한빛사논문
Rajesh Ghosh 1,10, Hyou-Arm Joung 2,3,10, Artem Goncharov 2,3, Barath Palanisamy 1, Kevin Ngo 1, Katarina Pejcinovic 1, Nicole Krockenberger 1, Elizabeth J. Horn 4, Omai B. Garner 5, Ezdehar Ghazal 6, Andrew O’Kula 6, Paul M. Arnaboldi 6,7, Raymond J. Dattwyler 6,7, Aydogan Ozcan 1,2,3,8,* & Dino Di Carlo 1,3,9,*
1Bioengineering Department, University of California, Los Angeles, CA 90095, USA.
2Electrical & Computer Engineering Department, University of California, Los Angeles, CA 90095, USA.
3California NanoSystems Institute (CNSI), University of California, Los Angeles, CA 90095, USA.
4Lyme Disease Biobank, Portland, Oregon, OR 97221, USA.
5Department of Pathology and Laboratory Medicine, University of California, Los Angeles, CA 90095, USA.
6Department of Pathology, Microbiology, and Immunology, New York Medical College, Valhalla, NY 10595, USA.
7Biopeptides, Corp, Ridgefield, CT 06877, USA.
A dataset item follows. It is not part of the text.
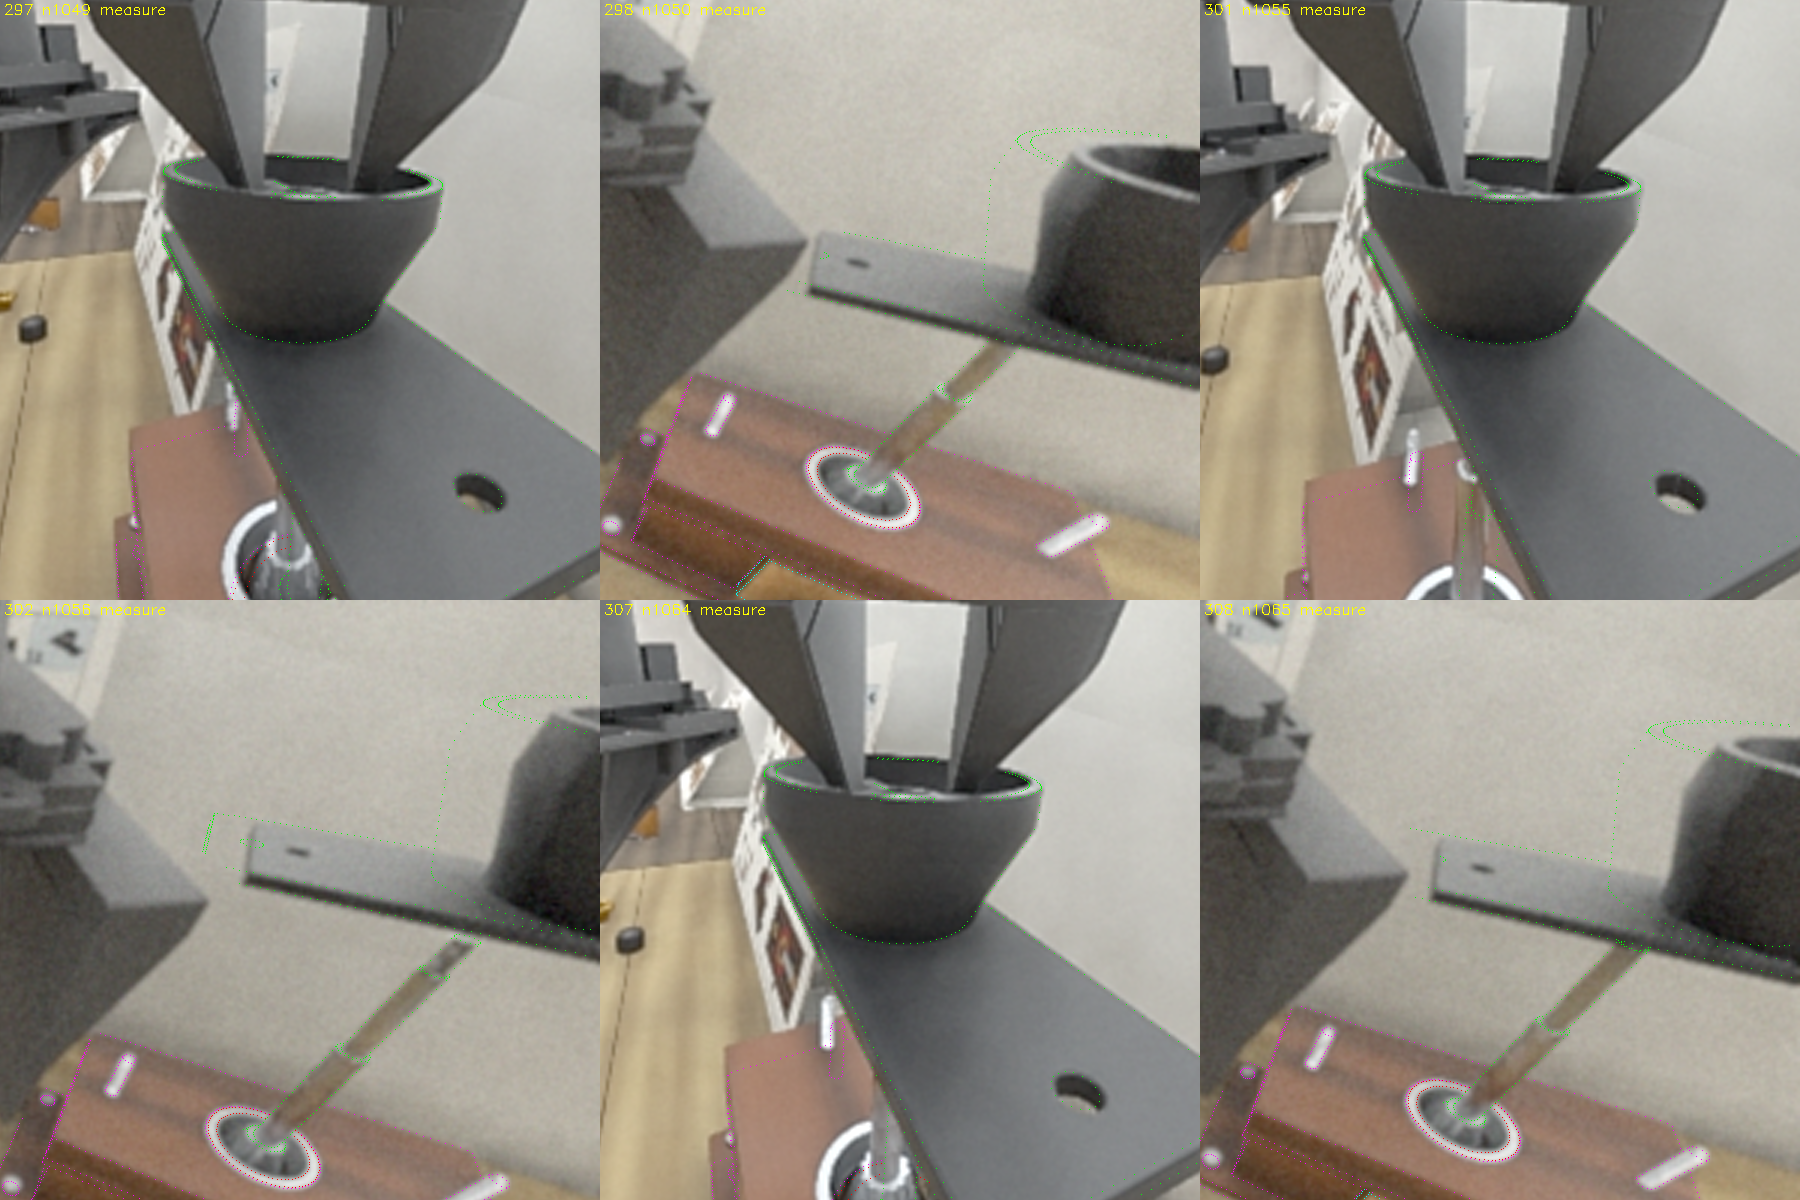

8Department of Surgery, University of California, Los Angeles, CA 90095, USA.
9Department of Mechanical Engineering, University of California, Los Angeles, CA 90095, USA.
10These authors contributed equally: Rajesh Ghosh, Hyou-Arm Joung.
*Corresponding authors: correspondence to Aydogan Ozcan or Dino Di Carlo
Abstract
Point-of-care serological and direct antigen testing offers actionable insights for diagnosing challenging illnesses, empowering distributed health systems. Here, we report a POC-compatible serologic test for Lyme disease (LD), leveraging synthetic peptides specific to LD antibodies and a paper-based platform for rapid, and cost-effective diagnosis. Antigenic epitopes conserved across Borrelia burgdorferi genospecies, targeted by IgG and IgM antibodies, are selected to develop a multiplexed panel for detection of LD antibodies from patient sera. Multiple peptide epitopes, when combined synergistically with a machine learning-based diagnostic model achieve high sensitivity without sacrificing specificity. Blinded validation with 15 LD-positive and 15 negative samples shows 95.5% sensitivity and 100% specificity. Blind testing with the CDC’s LD repository samples confirms the test accuracy, matching lab-based two-tier results, correctly differentiating between LD and look-alike diseases. This LD diagnostic test could potentially replace the cumbersome two-tier testing, improving diagnosis and enabling earlier treatment while facilitating immune monitoring and surveillance.